The fourth bright spot was the finish. After the snowman on my 3rd hole I made a decision. If the slow players in my group did not care about pace and my qualifying chances were gone, I was going to stop fighting the round and start playing golf. Over my final six holes of the SCGA Senior Amateur Qualifier, I shot 1-under par. The 7th hole was a 125-yard par 3 — I hit it to 2 feet and made the downhill right-to-left putt for birdie. The exact putt I had been missing all day on the same fast greens. It should have been 2-under — I missed a two-foot birdie putt on the 8th hole. Six holes at 1-under, in tournament conditions, on the same greens that had been beating me all day, against a field of senior amateurs. That is the round I should have played all day.

The Soboba Parallel

The SCGA Senior Amateur Qualifier reminded me of my Soboba tournament in 2025. I had seven three-putts at Soboba Springs on greens I could not get the speed of. Seven at Soboba in 2025. Seven at El Camino in 2026. Same number, same problem, different scorecard. Fast greens with significant break and a player who could not get a feel for either. That is a specific weakness in my game that I need to address before the next tournament round on greens I have not seen.
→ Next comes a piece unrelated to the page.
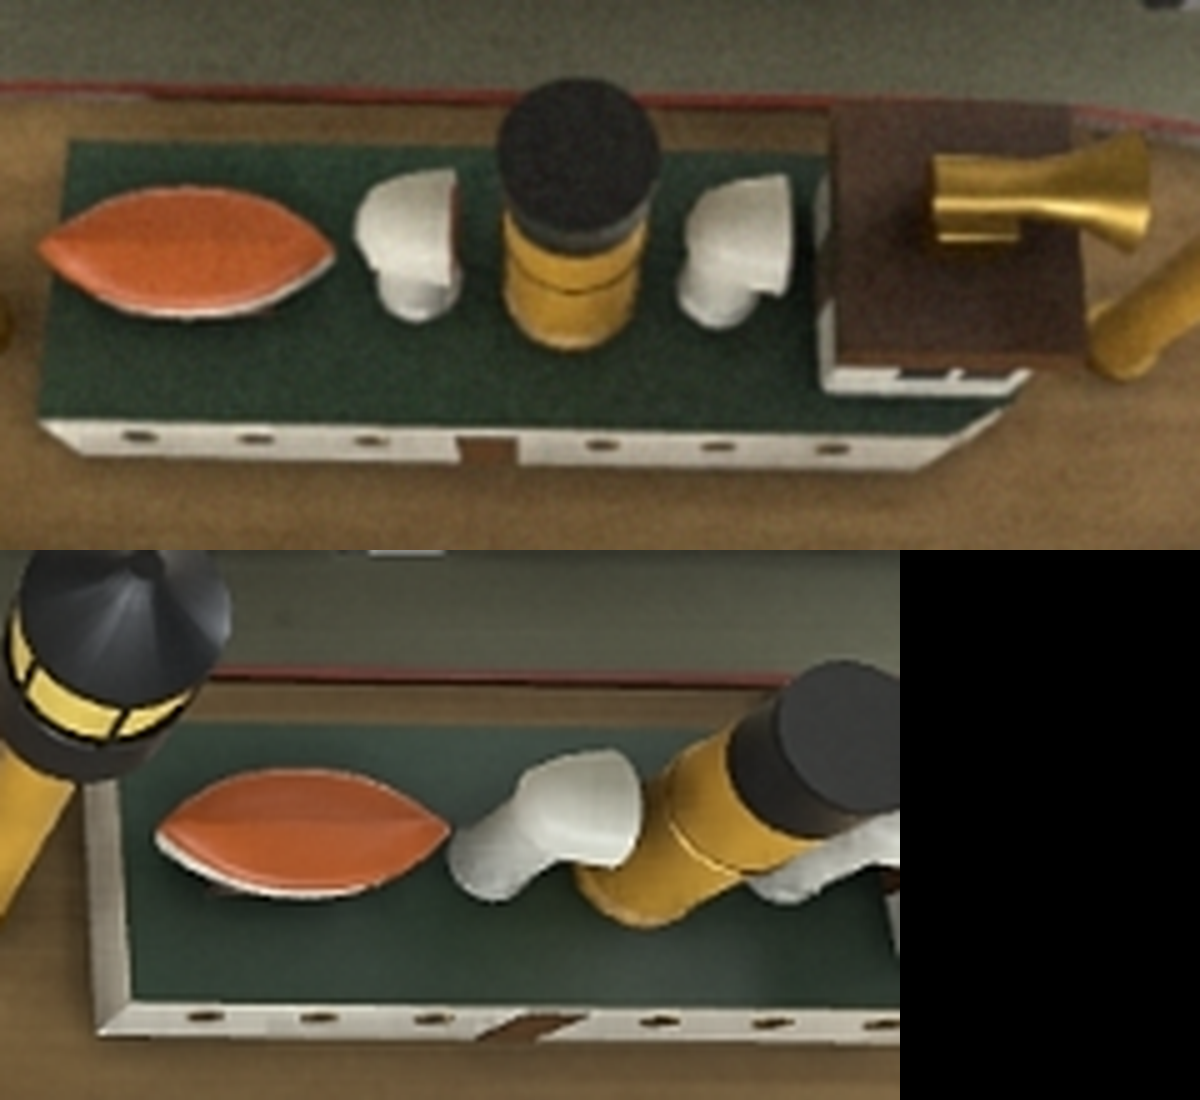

Putting on unfamiliar fast greens is the single biggest gap between my current game and a competitive senior amateur game. The Arccos data from the SCGA Senior Amateur Qualifier will tell me exactly how many strokes I lost on the greens, but I already know the answer is too many. This is the next problem to solve.

Lessons From The SCGA Senior Amateur Qualifier

A few things I am taking from the SCGA Senior Amateur Qualifier into the rest of the 2026 season.

First, the tilt problem is real and I own it. Slow play is part of tournament golf. SCGA officials handle pace issues at the official level. My job is to play my own round regardless of who is in my group. I did not do that in the SCGA Senior Amateur Qualifier and it cost me strokes I cannot get back.

Second, the practice round matters more on fast-green courses than I have been treating it. For tournaments at courses I have not played, especially ones with reputations for fast greens, I need to build a practice round into the schedule. The SCGA Senior Amateur Qualifier was not a course where I could read greens on the fly. Some courses you can. El Camino was not one of them.

Third, my game off the tee is tournament-ready. Fifteen months of swing speed training have put me in position to drive the ball with senior amateur fields. Whatever distance I still need to find through the rest of my Stack System training is bonus, not necessity. The work to do now is on the green and between the ears.

What Comes After The SCGA Senior Amateur Qualifier

Five days after the SCGA Senior Amateur Qualifier I tee it up at Desert Springs JW Marriott Valley in an individual net event. Different format, different course, different setup. I will not be qualifying for anything. But I will be carrying forward what the SCGA Senior Amateur Qualifier taught me about pace, tilt, and the specific putting weakness I need to address before the next tournament on fast greens.

I want to play El Camino again. The SCGA Senior Amateur Qualifier setup deserves a second look — a course that good, with greens that fast, is the kind of test I need more of. Redemption is a strong word for a recreational competitive amateur, but I would take another swing at it. The next round there will be a different story.